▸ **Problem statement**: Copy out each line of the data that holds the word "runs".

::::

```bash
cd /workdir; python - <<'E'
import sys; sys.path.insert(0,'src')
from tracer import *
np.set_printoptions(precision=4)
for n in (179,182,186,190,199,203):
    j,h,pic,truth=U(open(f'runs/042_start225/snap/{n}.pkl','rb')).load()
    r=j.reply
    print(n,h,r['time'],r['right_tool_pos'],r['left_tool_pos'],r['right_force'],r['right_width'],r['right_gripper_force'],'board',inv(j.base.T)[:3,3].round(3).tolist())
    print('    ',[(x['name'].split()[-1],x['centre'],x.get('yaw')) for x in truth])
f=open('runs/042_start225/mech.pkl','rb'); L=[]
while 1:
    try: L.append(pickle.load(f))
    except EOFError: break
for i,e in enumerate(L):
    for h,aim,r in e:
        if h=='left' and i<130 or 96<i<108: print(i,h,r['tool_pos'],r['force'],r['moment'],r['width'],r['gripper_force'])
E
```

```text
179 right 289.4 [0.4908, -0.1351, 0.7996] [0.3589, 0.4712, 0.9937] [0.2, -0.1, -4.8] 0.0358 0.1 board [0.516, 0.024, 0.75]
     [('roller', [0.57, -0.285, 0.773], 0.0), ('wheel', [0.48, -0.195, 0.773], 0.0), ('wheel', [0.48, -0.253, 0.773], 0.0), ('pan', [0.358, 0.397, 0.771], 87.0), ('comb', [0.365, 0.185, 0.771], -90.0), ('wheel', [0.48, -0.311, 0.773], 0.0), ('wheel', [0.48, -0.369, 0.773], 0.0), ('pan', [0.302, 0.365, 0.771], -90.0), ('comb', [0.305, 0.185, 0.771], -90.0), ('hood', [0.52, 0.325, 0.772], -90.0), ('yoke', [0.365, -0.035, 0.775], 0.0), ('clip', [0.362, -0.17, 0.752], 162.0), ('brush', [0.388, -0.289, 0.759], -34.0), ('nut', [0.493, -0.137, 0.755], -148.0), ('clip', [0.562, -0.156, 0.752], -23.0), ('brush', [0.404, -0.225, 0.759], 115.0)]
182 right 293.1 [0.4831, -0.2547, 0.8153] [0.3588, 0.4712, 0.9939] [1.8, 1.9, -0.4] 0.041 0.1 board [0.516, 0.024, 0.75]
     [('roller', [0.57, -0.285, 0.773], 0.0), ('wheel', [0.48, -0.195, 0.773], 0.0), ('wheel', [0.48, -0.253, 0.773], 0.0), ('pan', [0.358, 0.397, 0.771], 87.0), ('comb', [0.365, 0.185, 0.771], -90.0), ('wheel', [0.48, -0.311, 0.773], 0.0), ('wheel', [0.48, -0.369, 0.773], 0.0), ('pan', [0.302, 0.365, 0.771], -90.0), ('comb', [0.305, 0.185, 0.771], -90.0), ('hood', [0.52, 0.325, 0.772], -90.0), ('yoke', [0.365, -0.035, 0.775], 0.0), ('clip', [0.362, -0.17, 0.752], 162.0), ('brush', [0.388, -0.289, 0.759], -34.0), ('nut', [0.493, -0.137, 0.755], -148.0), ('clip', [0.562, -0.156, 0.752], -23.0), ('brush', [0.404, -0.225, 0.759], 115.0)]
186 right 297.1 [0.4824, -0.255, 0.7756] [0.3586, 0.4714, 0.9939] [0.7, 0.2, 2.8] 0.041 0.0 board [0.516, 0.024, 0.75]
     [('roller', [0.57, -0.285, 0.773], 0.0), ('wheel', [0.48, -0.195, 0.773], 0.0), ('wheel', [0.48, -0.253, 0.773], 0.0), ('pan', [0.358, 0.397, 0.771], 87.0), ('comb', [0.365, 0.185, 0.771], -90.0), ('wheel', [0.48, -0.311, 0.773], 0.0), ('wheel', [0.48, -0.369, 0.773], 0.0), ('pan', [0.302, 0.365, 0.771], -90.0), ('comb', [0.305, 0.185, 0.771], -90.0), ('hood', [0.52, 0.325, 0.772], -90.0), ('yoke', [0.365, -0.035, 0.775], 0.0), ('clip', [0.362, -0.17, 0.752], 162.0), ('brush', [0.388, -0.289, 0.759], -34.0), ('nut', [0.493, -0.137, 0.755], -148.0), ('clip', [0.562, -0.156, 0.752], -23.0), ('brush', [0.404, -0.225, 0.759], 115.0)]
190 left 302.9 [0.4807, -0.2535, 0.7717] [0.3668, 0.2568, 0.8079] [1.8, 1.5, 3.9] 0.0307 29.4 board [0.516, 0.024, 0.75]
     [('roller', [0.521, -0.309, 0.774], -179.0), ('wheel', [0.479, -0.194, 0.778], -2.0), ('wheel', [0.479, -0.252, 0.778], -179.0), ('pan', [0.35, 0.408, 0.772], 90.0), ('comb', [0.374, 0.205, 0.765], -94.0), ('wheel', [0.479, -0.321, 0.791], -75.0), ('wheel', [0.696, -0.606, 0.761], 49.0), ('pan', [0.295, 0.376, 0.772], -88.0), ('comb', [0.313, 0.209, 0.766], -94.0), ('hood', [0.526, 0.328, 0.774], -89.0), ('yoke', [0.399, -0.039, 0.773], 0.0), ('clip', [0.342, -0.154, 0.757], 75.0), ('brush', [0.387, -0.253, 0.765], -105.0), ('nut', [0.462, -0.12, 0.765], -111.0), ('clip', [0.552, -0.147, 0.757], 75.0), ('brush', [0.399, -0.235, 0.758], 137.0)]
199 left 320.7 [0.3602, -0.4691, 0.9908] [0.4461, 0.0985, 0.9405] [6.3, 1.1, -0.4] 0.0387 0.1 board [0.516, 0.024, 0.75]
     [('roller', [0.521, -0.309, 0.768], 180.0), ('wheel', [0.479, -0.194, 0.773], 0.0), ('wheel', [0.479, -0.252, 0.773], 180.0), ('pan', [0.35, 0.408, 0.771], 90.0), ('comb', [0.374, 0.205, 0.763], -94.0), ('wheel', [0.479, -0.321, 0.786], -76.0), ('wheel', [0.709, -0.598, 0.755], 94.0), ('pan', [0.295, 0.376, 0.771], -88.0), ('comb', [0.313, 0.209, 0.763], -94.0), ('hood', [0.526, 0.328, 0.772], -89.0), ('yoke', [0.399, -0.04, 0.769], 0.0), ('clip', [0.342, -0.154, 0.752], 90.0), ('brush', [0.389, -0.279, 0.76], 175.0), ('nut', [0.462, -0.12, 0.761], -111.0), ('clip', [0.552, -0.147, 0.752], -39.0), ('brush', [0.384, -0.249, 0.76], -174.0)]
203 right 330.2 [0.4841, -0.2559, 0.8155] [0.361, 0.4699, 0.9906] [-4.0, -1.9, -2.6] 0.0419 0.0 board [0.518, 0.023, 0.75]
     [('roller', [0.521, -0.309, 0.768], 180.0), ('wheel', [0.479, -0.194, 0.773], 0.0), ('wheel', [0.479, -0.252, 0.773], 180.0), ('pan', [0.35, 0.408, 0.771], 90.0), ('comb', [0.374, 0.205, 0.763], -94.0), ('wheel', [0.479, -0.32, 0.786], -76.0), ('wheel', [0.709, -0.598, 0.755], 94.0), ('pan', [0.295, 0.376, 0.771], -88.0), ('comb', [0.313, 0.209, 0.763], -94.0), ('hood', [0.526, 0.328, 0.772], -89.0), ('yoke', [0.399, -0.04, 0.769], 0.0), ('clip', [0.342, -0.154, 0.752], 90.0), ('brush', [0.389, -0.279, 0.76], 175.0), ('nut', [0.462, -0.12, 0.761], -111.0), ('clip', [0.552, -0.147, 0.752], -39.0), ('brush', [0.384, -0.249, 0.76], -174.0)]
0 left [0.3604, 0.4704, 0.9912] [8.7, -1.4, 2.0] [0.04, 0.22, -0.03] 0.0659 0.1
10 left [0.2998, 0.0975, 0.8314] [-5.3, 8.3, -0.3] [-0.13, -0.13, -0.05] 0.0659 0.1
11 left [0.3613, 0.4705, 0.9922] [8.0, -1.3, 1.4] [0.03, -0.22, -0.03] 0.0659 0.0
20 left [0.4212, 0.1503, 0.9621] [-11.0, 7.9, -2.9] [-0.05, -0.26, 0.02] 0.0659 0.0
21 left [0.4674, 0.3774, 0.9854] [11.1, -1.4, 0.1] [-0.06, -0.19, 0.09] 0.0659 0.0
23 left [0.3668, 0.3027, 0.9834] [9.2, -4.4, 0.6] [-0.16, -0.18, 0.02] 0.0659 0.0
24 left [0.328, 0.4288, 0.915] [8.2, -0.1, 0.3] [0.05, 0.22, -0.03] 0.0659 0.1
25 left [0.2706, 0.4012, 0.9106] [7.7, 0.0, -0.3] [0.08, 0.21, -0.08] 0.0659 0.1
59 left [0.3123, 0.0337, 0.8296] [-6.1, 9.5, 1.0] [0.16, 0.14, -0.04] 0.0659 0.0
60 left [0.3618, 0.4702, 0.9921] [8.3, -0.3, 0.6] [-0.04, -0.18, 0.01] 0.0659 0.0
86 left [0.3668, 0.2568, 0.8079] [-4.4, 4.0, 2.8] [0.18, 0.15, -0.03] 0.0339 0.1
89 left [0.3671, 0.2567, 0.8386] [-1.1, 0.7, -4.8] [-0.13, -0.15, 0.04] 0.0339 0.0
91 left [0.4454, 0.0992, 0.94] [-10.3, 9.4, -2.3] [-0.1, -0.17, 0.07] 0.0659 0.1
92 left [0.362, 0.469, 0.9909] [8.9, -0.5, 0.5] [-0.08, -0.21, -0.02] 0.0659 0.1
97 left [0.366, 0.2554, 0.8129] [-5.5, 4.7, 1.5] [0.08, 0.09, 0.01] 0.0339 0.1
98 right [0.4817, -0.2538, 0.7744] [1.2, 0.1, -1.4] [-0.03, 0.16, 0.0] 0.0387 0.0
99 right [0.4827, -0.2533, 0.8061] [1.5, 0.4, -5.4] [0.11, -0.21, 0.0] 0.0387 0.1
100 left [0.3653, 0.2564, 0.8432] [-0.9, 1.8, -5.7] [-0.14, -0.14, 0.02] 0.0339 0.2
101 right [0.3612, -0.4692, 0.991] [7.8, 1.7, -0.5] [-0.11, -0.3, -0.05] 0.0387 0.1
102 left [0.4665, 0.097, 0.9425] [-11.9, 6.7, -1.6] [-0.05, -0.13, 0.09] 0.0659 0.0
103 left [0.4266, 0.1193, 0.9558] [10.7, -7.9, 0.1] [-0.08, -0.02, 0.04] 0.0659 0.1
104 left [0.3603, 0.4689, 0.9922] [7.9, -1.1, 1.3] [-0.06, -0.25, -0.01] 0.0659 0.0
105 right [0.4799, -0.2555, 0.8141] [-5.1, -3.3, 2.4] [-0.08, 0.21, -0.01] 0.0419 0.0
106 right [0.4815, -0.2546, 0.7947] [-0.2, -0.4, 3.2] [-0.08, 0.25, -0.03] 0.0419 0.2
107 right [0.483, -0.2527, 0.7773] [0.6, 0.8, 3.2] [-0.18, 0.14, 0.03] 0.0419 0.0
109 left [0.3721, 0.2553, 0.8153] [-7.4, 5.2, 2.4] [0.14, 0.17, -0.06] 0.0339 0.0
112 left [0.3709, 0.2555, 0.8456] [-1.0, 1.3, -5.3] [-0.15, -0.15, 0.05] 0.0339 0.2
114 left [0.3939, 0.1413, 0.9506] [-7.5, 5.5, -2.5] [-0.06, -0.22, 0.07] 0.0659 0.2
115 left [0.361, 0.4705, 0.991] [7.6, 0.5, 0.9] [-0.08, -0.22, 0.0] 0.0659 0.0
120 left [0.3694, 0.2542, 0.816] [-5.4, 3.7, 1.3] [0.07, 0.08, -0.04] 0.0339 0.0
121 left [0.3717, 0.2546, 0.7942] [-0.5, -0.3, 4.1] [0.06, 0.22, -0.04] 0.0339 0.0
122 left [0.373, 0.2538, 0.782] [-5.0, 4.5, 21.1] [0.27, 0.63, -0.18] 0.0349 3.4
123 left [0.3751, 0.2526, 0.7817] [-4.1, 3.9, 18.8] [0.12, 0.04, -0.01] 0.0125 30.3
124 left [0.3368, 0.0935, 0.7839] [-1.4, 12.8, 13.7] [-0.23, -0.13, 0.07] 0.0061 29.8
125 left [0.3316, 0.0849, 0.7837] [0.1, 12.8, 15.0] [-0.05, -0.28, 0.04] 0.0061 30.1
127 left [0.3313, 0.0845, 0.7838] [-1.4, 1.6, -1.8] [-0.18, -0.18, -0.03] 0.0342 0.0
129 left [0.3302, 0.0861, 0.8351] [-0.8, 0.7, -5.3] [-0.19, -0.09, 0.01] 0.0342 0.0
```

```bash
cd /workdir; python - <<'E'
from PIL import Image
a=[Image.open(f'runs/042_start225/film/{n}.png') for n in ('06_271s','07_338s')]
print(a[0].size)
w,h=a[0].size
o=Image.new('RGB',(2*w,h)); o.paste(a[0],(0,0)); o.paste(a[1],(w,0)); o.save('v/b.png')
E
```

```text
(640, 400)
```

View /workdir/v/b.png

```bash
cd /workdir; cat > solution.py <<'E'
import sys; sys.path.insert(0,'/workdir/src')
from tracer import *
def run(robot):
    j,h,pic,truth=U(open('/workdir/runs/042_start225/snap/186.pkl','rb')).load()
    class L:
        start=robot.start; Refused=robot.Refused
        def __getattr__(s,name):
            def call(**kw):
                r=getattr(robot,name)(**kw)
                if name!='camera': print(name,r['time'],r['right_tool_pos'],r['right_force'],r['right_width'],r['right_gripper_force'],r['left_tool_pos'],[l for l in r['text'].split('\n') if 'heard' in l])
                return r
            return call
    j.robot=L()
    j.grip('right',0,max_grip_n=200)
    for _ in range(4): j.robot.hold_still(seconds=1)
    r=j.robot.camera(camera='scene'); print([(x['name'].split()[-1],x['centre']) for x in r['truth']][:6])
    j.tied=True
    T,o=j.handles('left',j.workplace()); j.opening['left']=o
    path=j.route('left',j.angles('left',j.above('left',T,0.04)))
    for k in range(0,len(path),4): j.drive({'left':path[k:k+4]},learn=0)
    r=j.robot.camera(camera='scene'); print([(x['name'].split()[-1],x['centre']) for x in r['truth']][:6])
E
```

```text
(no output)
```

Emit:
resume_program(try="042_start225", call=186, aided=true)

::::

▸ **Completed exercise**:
    j,h,pic,truth=U(open(f'runs/042_start225/snap/{n}.pkl','rb')).load()
f=open('runs/042_start225/mech.pkl','rb'); L=[]
a=[Image.open(f'runs/042_start225/film/{n}.png') for n in ('06_271s','07_338s')]
    j,h,pic,truth=U(open('/workdir/runs/042_start225/snap/186.pkl','rb')).load()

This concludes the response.